[m-rev.] for review: direct_arg_in_out
Peter Wang
novalazy at gmail.com
Tue Jan 5 12:03:36 AEDT 2021
On Mon, 04 Jan 2021 21:13:49 +1100 "Zoltan Somogyi" <zoltan.somogyi at runbox.com> wrote:
>
> 2021-01-04 18:17 GMT+11:00 "Peter Wang" <novalazy at gmail.com>:
> > Do we have a test where the merged variable is used after a branching goal?
>
> Not yet. While I add tests for this and ...
>
> > It might be worth adding a test involving if-then-else.
>
> ... for this, you might want to review the attached addition to the start-of-module
> comment, describing the reasons for choosing not to modify the code generators.
> % Since the problem is that instantations of such partial terms
> % are not visible in the caller, the solution is to *make* them visible
> % in the caller.
> %
> % One possible way to do that would be to modify the LLDS and MLDS code
> % generators to pass such arguments not by value, but by value-result.

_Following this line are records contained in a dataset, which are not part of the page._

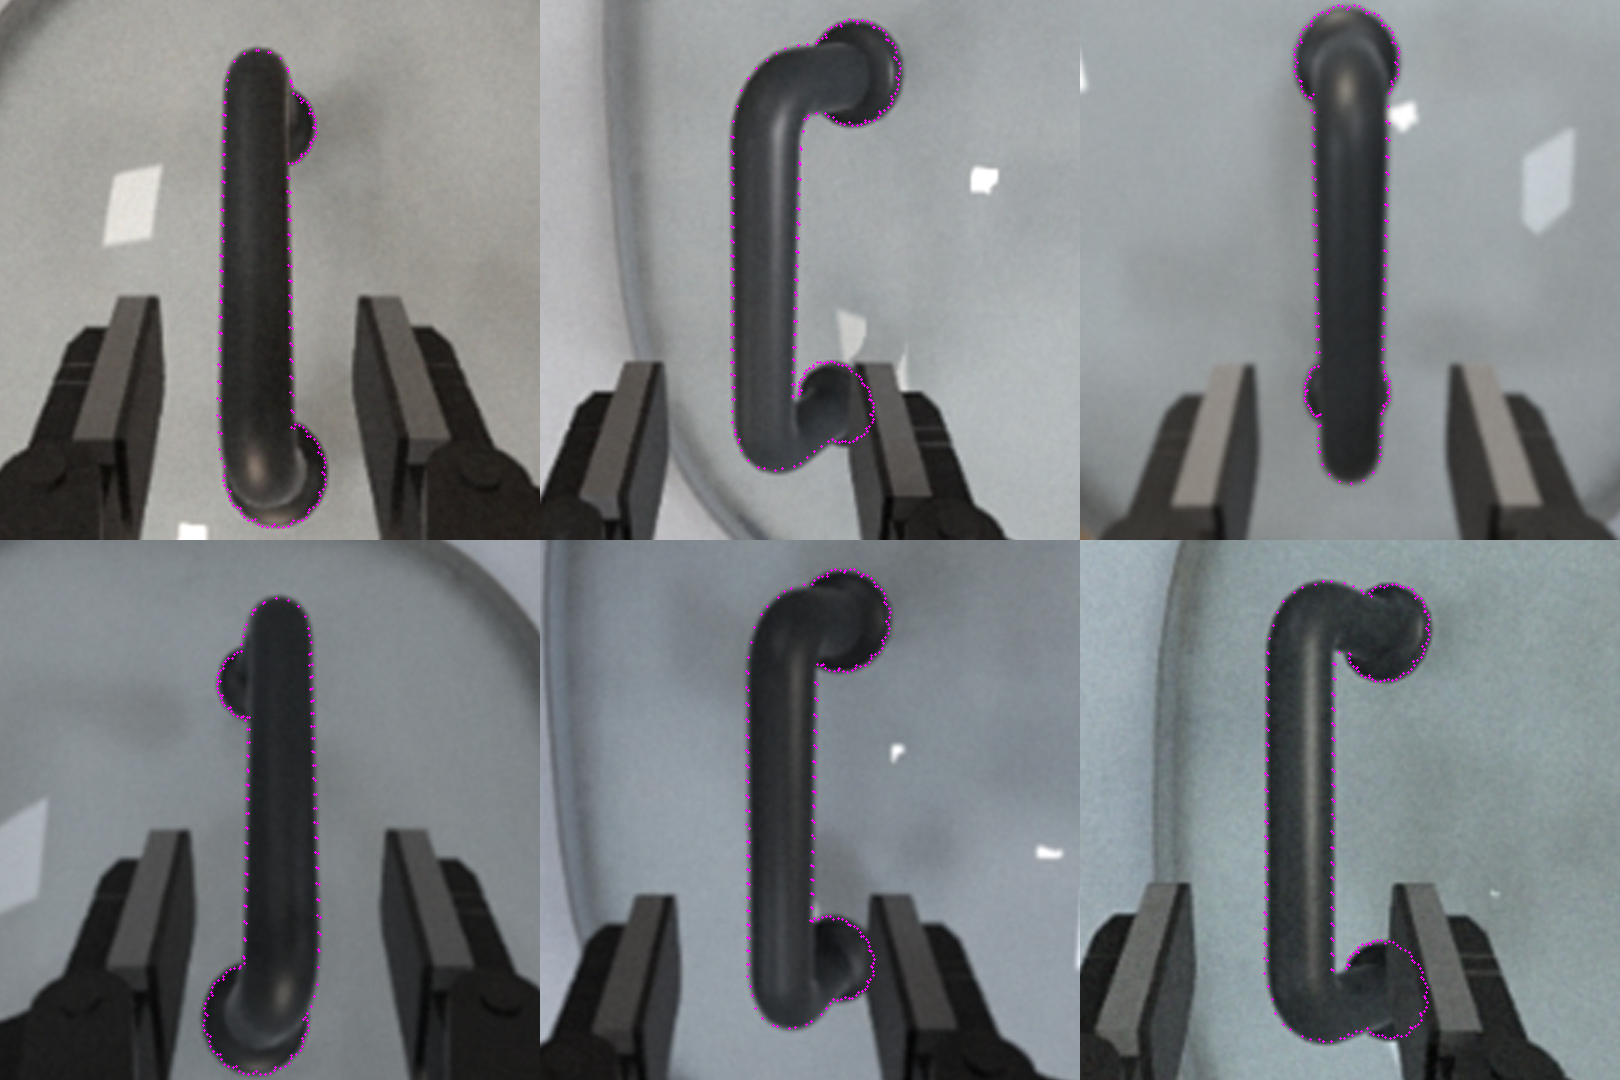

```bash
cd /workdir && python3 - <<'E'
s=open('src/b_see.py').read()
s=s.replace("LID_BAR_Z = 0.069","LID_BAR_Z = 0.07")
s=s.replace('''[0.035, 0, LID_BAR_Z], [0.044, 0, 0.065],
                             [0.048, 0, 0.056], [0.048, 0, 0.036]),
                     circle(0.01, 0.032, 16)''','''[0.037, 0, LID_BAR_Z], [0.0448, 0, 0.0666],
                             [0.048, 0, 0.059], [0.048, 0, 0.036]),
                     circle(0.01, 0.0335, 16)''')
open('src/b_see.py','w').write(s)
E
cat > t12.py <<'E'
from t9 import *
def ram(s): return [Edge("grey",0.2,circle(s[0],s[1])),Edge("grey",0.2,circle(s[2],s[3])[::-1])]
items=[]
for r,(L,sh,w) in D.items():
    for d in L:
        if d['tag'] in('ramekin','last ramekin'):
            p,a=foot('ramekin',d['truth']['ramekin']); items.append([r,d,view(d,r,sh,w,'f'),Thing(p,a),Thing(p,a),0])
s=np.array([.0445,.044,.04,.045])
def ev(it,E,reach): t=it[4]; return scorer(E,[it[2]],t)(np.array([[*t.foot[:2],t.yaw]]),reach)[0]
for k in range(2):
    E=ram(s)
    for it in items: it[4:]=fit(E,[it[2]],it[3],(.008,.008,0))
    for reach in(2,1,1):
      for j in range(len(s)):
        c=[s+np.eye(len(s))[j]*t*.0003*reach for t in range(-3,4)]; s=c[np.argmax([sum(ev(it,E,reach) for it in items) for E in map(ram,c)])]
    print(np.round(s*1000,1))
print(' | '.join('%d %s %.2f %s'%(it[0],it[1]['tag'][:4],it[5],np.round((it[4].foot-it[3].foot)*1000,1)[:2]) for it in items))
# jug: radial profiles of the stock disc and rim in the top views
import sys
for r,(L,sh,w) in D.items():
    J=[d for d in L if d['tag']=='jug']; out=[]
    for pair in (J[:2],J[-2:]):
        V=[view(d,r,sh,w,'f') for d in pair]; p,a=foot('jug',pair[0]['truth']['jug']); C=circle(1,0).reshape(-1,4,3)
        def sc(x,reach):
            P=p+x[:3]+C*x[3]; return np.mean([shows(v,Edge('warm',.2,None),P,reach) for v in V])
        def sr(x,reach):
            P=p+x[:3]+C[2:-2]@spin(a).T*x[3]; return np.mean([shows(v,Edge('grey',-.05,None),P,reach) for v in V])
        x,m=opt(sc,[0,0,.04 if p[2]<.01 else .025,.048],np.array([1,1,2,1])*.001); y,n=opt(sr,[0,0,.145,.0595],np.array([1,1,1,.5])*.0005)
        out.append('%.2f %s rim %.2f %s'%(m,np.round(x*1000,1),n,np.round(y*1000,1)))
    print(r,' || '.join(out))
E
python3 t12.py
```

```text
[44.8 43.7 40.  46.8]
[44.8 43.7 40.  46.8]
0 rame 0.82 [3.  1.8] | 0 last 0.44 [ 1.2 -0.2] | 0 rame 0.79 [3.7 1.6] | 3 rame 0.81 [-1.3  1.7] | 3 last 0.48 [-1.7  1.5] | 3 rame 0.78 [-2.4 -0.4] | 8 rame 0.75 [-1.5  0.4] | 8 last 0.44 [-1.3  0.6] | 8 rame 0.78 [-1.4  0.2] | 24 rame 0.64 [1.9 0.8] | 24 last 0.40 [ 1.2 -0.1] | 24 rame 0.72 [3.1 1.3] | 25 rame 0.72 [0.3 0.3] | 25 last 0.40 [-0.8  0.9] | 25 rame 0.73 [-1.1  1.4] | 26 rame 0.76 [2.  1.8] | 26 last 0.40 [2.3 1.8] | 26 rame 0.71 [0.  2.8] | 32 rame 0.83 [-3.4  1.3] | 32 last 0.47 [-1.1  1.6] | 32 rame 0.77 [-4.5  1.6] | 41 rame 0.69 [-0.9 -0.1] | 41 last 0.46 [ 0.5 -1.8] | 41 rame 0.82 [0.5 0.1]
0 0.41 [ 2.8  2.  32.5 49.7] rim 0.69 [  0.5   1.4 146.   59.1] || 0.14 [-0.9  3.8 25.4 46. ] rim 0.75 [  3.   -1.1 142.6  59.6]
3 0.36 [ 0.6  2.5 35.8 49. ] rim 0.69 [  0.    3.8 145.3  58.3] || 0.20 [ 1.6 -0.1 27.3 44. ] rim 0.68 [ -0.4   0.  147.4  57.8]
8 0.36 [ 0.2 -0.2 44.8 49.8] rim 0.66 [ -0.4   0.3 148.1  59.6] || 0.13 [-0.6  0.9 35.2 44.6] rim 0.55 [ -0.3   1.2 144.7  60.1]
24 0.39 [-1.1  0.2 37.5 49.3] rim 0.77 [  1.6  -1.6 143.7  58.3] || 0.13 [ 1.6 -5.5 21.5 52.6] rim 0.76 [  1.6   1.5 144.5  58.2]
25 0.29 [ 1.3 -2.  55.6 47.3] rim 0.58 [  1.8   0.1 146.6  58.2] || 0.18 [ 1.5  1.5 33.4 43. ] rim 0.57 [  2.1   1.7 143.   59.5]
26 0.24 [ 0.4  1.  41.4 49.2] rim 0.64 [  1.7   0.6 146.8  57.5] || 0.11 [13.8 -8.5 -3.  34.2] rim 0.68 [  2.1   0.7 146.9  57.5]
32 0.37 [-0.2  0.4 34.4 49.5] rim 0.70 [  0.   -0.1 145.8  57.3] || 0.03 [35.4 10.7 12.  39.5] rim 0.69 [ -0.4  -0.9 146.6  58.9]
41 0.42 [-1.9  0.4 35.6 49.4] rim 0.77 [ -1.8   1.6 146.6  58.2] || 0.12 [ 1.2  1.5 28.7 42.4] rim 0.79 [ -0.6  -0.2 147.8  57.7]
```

> % (In Ada terms, this would mean treating them not as "in" arguments,
> % but as "in-out" arguments.) The other way to do it is via a program
> % transformation that replaces each such argument with a pair of arguments,
> % one input, and one output, arranging that after each call, all uses
> % of the passed input variable are replaced by the corresponding output
> % variable.
> %
> % This module solves the problem via the transformation approach.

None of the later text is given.